20.03.2019 – Stéphane Herzog

«Mer porteuse», Didier Burkhalters drittes Werk, entstand am Neuenburgersee. Die poetische Prosa dreht sich um Abstammung und die Macht unserer familiären Wurzeln. Eine Hauptrolle in dieser Geschichte eines zurückgelassenen Kindes spielt der Atlantik, Symbol der Trennung, aber auch der Verbindung zwischen den Menschen. Der Altbundesrat schreibt mit geschliffener Feder, so etwa in der Passage, in der die Rauchwolken eines Ozeandampfers das Schiff mit dem Himmel verbindet, «als ob es sich fürchtete, von den Tiefen verschlungen zu werden». Der Schwachpunkt: eine gewisse Trägheit oder Schwülstigkeit in der Formulierung, welche die Indifferenz als «haarsträubend» und den Ozean überdeutlich als «Ozean der Verzweiflung» zu erkennen gibt, der eine der Romanfiguren überwältigt.

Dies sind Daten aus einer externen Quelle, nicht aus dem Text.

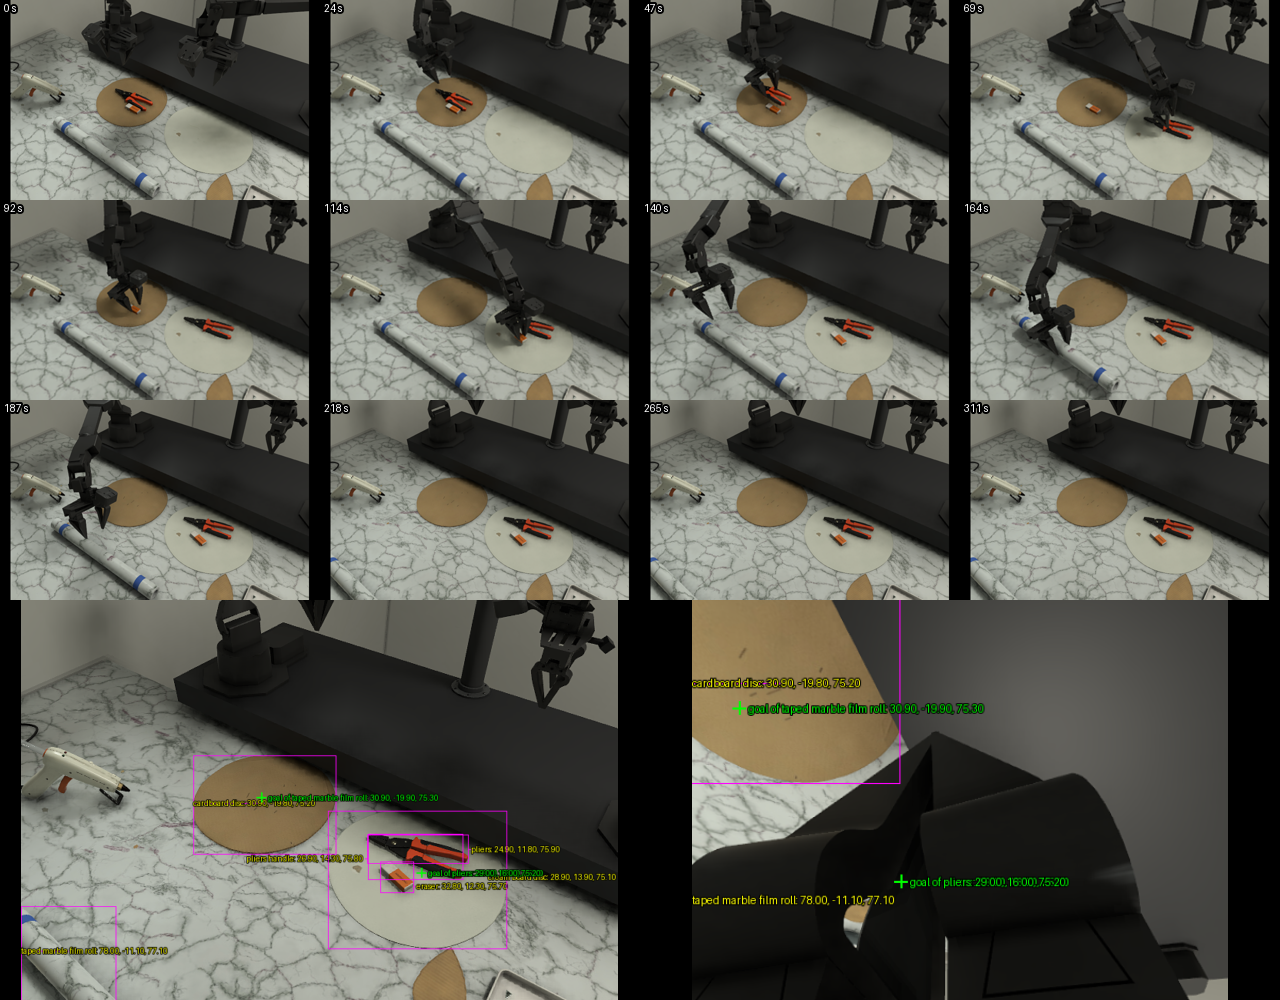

Es fällt schwer, der Versuchung zu widerstehen, in der Prosa des ehemaligen Bundespräsidenten und Aussenministers nach seiner liberalen politischen Einstellung zu suchen. So wird Enor, der Nachkomme einer Ahnenreihe, die sich im Meer verliert, Anwalt, jedoch «ohne seine Grundwerte zu verraten». Der Norm entsprechend, entstammt er einer Familie, die Häuser renoviert und dabei «Unternehmen Arbeit gibt, die junge Menschen und Migranten einstellen». Wie es sich gehört, werden diese Wohnungen vorzugsweise an Familien vergeben. Verdienst, Familie und Menschlichkeit: So lautet das Kredo, das diese Seiten beseelt. Was die spirituelle Seite des Romans betrifft, so wird diese in Form einer personifizierten Welle umgesetzt. «Verteilt unter Myriaden von Wassertropfen, die für ebenso viele winzige Leben stehen, kehrt sie mit den Strömungen der Tiefe zurück, um ihre Wunden zu pflegen […]», so stellt es sich der Autor vor.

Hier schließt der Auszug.